MBS knows that the current Saudi power surge is temporary. The energy war between Russia and the West will end, bringing down oil prices. And while Saudi will have a greater and greater share of the oil markets in the meantime, the profits will dry up. 

What’s more, there is a trapdoor at the heart of the petro state: the country’s budget only breaks even when oil is more than $80 dollars a barrel. When it is below that level – it was hovering around $80 on Friday – debt starts creeping up. 

Terrified of the vulnerable position his father’s lassitude has put him in, the young MBS became obsessed with money. 

He amassed a $100,000 fortune at 16 by selling gold coins his uncle King Fahd had given him and his father’s gold watches. He ploughed the money into trading stocks and shares, before eventually losing it all. 

Determined to make it as a billionaire, he began phoning up powerful contacts asking them for cash. Money making ventures included a rubbish collection business and a property company.

This desperation for new profits is what he is trying to do with the entire country. Yet instead of using his own accounts, he is using the country’s sovereign wealth fund: the innocuously named Public Investment Fund.

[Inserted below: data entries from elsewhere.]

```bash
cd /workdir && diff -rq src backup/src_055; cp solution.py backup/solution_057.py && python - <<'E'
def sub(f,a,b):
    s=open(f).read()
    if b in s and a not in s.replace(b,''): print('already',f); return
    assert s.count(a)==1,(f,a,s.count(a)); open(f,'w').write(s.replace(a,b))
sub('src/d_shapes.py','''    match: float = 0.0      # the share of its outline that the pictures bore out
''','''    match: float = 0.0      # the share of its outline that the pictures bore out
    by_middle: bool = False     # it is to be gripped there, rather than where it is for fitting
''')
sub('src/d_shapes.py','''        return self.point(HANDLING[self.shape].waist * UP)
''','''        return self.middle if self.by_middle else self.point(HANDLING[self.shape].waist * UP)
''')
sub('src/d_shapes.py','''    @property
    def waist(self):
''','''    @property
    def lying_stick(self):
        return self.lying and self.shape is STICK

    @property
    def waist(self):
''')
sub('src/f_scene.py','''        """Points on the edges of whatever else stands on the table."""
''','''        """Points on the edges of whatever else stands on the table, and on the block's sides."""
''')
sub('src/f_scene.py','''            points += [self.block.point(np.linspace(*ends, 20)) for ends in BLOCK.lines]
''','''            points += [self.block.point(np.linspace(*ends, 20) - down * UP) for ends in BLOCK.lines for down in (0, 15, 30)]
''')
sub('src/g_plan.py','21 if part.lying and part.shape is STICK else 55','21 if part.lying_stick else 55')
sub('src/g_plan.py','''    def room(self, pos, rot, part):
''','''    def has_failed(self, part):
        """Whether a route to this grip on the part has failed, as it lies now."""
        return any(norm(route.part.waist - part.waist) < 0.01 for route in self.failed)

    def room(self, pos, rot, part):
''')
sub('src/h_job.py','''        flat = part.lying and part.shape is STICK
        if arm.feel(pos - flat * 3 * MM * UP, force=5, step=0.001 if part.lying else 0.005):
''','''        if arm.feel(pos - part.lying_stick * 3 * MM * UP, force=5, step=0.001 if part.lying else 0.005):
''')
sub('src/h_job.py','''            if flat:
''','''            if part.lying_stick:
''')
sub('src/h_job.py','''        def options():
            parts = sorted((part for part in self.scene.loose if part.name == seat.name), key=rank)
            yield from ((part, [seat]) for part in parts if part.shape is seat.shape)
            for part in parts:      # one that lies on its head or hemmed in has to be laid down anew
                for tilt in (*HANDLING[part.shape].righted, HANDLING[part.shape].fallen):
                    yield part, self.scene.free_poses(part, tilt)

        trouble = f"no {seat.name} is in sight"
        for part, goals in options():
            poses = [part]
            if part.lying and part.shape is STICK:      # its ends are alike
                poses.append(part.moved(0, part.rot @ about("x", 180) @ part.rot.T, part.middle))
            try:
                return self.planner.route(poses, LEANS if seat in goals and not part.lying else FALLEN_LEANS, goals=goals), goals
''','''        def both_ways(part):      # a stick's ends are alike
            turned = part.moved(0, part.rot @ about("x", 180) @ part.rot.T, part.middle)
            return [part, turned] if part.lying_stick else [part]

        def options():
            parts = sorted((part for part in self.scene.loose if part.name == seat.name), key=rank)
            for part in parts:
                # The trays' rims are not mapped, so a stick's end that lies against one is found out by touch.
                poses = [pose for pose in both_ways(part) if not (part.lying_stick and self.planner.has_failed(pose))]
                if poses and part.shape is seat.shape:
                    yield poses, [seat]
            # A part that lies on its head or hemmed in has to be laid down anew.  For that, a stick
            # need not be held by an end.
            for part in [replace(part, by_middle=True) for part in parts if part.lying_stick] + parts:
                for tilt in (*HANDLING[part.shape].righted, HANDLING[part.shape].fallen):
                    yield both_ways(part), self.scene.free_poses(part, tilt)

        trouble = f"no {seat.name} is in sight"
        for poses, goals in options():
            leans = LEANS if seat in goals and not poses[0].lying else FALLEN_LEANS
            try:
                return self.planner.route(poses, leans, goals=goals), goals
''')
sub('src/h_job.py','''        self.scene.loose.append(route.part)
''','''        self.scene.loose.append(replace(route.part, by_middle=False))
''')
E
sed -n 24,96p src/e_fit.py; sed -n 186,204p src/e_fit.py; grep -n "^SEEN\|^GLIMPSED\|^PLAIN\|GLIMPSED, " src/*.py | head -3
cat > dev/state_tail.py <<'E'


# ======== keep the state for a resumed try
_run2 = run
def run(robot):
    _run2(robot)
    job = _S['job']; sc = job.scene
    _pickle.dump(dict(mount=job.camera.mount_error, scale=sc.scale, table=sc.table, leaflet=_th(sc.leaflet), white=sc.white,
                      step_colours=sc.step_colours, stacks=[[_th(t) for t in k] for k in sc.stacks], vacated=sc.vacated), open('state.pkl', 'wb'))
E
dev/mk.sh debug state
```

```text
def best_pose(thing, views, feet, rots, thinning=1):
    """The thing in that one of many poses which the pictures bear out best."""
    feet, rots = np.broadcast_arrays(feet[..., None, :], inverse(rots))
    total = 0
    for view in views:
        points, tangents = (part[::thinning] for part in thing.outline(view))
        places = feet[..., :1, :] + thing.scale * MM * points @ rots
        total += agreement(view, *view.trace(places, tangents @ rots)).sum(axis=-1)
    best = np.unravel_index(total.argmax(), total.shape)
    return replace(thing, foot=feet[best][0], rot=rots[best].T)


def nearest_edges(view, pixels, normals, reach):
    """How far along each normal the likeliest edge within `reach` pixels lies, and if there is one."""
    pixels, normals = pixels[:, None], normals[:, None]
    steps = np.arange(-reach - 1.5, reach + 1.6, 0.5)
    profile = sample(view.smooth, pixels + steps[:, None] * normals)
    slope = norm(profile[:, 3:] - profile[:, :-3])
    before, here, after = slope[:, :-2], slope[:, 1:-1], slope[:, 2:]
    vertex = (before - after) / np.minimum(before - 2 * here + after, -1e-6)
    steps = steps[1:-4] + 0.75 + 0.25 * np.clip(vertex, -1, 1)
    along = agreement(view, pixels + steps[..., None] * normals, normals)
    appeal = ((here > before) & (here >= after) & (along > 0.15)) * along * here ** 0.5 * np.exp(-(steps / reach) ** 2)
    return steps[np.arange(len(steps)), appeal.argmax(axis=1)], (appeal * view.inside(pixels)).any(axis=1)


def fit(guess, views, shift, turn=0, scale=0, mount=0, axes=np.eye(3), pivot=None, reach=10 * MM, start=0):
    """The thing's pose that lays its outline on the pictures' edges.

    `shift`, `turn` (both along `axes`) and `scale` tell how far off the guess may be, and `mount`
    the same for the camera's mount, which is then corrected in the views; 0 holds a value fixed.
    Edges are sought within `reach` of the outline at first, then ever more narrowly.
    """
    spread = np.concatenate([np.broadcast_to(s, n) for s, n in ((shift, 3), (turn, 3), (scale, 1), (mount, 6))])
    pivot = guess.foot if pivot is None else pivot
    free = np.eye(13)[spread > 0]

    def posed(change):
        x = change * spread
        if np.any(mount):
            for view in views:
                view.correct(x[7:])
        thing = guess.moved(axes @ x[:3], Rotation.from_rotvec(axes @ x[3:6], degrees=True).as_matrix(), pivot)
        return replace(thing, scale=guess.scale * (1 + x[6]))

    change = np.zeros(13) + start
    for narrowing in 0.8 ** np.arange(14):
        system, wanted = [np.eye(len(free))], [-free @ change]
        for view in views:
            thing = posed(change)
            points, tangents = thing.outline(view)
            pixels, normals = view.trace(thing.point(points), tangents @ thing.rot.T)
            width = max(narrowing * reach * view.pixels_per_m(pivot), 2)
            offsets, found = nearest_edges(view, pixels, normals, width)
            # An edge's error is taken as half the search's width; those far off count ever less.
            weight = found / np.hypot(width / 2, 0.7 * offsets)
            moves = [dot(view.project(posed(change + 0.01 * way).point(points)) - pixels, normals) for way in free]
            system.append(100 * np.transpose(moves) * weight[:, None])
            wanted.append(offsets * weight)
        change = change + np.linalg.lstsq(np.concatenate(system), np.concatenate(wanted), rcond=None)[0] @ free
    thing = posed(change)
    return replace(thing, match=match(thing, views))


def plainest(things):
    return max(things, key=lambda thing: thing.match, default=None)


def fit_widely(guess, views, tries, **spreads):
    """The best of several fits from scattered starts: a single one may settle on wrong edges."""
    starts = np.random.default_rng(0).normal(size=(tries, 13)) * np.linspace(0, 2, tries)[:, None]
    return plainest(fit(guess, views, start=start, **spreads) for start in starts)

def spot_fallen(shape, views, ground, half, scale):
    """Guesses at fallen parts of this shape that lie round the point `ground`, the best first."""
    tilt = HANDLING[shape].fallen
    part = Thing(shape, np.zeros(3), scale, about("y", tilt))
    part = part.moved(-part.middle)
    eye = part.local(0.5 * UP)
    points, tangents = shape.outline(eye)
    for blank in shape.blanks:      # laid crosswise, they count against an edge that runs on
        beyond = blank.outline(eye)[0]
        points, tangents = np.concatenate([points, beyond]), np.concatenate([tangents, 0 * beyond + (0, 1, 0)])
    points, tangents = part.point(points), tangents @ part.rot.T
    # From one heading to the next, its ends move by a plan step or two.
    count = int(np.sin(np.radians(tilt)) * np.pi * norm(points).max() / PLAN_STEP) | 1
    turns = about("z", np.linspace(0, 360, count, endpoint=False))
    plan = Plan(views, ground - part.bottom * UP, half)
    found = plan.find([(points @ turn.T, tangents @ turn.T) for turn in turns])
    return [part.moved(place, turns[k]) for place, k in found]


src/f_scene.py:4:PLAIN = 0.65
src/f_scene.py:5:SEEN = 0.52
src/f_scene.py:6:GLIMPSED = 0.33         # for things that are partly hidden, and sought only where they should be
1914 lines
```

MBS wants it to buy as much of the rest of the world’s profits as it can. Combined with the billions of dollars thrown off each year by the nation’s monster national oil company, Saudi Aramco, he can create potentially the biggest pot of money in the world.

There is a side to MBS that seems almost childish. His obsession with megaprojects, or the fact that he is said to be an avid Call Of Duty fan or that he has a casino inside his palace staffed with British waiters and croupiers. 

This is to miss the point. There is another side to MBS – hunger and ruthlessness. It is clear in his single-minded pursuit of fortune, the fact he taught himself to faultlessly play Beethoven’s the Moonlight Sonata, or boasted to Islamic clerics that his inspiration was Machiavelli – all in the Saudi snakepit. This is the logic he is bringing to the world stage.

Race against time

How long will the Saudi surge last? Are we talking a super decade, or more? Nobody knows for sure. Like an infernal wheel, the logic of decarbonization is set to see Saudi wealth rise and fall, with only one brief moment where its accounts can stabilise. 

Society is febrile. The Kingdom is both more dictatorial than ever and more liberal. It is letting women drive and has allowed cinemas to open, even as the number of executions climbs.

Its atmosphere, according to some seasoned observers, has a hint of the frenzy forward that the last Shah wanted for Iran. Everywhere there are voices saying to slow down and wait.  

But MBS is in a hurry. He is obsessed with Alexander the Great, who had amassed one of the largest empires in history by the age of 30. His friends, not without a hint of admiration, call him “Iskander”. There is no megadeal or megaproject he isn’t tempted by. 

But how long can he pay for them? Or how many of them will come to be gigantic ruins of a failed civilization? There is a saying in the Middle East – seize opportunities for they pass like clouds.